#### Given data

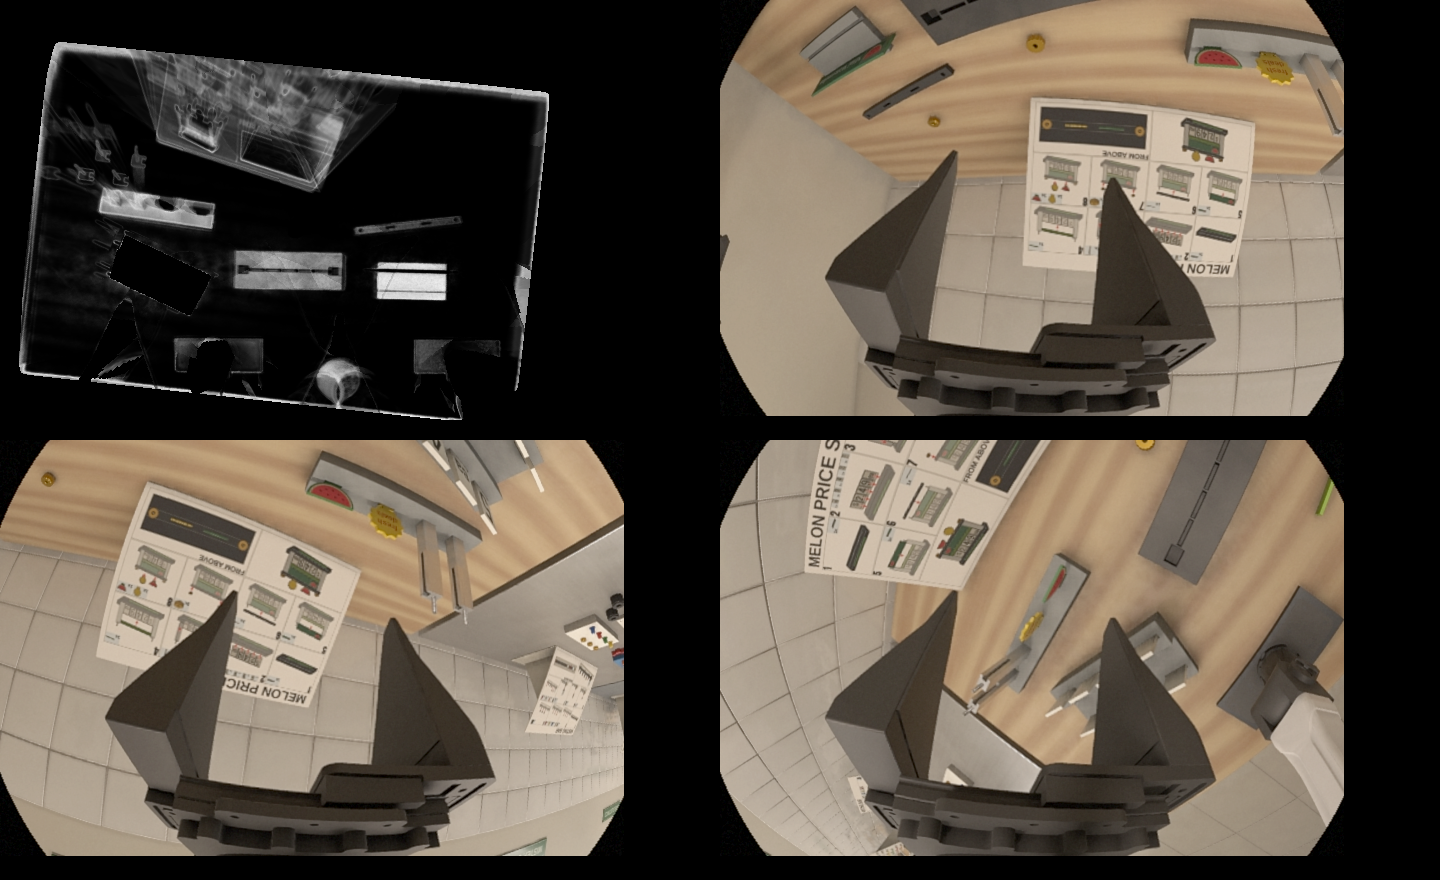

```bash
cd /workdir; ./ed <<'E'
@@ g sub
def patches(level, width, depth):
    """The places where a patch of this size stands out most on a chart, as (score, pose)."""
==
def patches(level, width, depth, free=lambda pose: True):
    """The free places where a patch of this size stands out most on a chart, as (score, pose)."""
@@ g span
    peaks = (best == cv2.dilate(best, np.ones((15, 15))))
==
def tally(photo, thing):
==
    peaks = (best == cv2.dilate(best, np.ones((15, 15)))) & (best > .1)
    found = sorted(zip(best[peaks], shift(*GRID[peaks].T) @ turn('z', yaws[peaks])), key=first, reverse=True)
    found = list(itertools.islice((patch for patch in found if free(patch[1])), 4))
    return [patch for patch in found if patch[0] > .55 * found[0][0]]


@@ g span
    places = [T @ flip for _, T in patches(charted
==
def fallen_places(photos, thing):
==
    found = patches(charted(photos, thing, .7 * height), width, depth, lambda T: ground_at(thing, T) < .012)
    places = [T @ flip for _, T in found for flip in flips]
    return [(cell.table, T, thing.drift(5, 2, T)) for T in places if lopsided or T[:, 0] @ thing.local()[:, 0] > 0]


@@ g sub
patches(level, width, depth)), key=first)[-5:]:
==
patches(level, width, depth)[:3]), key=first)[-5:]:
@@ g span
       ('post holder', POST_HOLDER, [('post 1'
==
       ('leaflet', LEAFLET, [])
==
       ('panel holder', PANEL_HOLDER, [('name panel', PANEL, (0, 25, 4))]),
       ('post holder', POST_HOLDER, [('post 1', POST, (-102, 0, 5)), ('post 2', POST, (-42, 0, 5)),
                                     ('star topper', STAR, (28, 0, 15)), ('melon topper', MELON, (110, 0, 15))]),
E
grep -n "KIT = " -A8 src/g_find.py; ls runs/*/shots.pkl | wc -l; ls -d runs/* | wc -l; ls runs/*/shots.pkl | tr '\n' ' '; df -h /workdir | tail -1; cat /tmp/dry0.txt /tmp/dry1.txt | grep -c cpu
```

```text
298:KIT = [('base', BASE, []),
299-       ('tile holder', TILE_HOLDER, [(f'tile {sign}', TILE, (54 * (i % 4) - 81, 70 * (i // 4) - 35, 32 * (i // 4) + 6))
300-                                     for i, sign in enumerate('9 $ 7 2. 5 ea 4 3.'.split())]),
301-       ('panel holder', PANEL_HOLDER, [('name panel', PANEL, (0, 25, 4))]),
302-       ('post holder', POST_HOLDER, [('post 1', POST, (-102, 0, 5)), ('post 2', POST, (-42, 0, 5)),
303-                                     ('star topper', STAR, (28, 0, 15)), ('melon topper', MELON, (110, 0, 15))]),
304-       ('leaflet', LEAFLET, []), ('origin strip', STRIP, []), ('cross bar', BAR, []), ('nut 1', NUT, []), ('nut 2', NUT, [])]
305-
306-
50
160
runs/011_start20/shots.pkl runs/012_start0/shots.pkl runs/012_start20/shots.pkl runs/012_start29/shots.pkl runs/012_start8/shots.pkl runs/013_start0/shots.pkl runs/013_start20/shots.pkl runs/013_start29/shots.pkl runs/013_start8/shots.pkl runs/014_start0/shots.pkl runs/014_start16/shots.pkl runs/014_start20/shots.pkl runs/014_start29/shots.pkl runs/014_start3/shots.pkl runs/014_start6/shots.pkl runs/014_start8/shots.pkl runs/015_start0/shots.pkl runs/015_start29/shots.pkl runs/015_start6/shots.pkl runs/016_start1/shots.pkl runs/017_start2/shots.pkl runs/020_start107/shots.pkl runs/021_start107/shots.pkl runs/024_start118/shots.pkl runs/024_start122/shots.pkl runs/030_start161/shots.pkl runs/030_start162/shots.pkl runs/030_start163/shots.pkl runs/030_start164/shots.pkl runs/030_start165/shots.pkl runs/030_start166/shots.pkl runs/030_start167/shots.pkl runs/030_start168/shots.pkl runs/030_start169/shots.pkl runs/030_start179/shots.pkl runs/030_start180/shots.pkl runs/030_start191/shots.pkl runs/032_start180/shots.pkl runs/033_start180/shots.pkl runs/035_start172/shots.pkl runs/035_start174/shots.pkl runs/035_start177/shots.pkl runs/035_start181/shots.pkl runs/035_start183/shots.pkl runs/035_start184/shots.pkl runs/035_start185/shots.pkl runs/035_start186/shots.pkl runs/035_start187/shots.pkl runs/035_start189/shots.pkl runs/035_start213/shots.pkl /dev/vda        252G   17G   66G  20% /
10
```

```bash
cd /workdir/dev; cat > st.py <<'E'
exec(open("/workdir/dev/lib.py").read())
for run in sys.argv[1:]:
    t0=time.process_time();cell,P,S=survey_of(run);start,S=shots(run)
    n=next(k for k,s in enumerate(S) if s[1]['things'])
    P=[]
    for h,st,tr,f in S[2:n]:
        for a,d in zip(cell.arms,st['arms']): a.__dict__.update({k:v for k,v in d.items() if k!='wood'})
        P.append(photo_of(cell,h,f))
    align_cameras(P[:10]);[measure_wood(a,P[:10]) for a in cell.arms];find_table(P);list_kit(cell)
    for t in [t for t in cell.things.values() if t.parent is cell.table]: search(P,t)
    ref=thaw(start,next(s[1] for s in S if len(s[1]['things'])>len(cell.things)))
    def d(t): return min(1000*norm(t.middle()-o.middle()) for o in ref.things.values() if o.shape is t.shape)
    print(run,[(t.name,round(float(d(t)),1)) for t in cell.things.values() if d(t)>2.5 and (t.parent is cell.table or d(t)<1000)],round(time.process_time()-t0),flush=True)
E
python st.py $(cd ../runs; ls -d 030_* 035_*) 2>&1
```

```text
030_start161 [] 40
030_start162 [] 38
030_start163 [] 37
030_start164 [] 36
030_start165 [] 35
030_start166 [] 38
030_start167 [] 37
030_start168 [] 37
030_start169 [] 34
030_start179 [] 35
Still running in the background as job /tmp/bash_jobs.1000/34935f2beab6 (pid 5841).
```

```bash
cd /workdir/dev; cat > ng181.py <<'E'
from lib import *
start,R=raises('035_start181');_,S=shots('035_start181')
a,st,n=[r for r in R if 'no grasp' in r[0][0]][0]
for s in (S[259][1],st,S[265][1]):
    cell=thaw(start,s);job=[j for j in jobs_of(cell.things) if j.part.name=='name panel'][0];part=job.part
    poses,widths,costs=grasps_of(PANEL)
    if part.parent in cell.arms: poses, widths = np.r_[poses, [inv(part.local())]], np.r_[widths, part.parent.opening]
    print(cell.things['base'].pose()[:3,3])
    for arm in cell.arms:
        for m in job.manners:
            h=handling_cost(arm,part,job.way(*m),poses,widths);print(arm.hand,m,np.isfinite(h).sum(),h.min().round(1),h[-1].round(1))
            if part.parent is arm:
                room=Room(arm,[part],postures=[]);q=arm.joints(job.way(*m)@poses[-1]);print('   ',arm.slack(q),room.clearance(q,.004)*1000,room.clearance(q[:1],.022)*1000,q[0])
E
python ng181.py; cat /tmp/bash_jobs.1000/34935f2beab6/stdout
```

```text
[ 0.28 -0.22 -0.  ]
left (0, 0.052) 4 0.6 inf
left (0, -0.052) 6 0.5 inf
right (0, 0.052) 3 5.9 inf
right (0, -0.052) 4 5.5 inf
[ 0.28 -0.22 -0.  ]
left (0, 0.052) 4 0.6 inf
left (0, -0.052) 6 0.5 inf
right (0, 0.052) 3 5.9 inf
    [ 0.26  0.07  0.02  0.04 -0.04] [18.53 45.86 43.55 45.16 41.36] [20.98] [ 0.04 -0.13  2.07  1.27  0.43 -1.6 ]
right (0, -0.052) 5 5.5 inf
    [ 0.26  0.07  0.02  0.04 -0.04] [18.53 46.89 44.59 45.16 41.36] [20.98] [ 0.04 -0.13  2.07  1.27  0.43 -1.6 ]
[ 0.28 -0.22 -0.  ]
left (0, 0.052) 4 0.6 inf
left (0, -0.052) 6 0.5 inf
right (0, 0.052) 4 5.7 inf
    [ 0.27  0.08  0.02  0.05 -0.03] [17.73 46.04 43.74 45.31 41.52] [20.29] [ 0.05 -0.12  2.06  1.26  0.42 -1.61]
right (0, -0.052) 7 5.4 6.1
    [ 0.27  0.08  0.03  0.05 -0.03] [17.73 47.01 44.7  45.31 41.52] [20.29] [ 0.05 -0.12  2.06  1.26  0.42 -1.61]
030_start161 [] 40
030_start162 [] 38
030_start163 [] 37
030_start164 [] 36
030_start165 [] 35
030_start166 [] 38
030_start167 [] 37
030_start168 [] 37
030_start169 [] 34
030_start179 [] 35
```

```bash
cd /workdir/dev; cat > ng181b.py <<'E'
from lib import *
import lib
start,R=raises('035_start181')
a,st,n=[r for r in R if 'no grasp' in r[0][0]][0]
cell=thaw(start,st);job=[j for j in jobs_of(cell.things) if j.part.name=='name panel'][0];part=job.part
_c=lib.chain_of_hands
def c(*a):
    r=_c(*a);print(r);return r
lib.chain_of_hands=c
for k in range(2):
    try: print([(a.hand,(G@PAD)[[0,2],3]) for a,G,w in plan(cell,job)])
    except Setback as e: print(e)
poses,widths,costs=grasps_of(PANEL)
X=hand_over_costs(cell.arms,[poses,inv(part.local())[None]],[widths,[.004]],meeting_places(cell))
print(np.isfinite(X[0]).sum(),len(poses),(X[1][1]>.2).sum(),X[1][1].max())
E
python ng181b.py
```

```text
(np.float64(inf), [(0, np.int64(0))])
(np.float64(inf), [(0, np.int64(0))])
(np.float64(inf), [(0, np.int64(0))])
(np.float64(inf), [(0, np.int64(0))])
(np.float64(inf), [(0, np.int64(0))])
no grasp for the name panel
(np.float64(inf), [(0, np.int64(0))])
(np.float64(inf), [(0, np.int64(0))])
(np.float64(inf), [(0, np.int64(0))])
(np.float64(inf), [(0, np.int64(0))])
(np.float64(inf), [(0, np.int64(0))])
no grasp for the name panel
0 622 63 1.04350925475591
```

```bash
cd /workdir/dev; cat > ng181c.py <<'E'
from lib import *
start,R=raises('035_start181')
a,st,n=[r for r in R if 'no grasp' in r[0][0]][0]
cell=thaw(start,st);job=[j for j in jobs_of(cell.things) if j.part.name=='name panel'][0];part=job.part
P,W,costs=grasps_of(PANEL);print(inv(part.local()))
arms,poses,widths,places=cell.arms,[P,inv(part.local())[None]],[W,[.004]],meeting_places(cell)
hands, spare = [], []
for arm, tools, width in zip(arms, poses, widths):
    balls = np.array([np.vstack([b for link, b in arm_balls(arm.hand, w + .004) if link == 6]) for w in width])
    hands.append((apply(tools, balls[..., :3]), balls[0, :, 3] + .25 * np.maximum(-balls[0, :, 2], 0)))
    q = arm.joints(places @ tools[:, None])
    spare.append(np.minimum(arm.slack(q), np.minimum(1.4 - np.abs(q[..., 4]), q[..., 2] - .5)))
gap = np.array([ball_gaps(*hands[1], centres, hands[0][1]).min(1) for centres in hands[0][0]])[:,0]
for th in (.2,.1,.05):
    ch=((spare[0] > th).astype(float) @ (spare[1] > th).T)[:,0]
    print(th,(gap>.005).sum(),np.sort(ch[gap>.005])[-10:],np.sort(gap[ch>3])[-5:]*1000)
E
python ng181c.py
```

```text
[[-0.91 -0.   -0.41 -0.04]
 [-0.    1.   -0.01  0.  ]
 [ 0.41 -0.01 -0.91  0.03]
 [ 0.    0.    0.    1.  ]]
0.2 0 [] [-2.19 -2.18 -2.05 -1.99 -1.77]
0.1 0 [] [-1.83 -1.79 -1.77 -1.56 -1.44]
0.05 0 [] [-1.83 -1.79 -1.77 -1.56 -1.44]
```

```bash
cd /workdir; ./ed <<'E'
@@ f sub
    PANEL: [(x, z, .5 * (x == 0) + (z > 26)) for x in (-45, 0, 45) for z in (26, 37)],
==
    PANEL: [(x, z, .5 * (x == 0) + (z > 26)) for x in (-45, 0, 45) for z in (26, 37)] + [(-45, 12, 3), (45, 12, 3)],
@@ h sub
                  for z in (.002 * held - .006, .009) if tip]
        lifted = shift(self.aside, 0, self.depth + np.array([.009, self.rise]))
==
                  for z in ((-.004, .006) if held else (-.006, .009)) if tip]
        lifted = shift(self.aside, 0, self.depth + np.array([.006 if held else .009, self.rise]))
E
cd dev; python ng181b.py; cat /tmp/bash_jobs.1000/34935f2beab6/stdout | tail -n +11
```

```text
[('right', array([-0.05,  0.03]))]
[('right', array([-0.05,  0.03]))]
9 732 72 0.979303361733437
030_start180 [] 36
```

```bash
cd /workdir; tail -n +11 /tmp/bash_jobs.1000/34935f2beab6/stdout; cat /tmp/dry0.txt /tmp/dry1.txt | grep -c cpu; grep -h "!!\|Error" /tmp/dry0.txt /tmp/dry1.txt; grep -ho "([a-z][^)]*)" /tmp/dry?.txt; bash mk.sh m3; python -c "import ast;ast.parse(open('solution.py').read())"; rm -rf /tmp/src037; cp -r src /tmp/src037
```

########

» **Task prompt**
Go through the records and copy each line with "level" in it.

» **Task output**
def patches(level, width, depth):
def patches(level, width, depth, free=lambda pose: True):
patches(level, width, depth)), key=first)[-5:]:
patches(level, width, depth)[:3]), key=first)[-5:]:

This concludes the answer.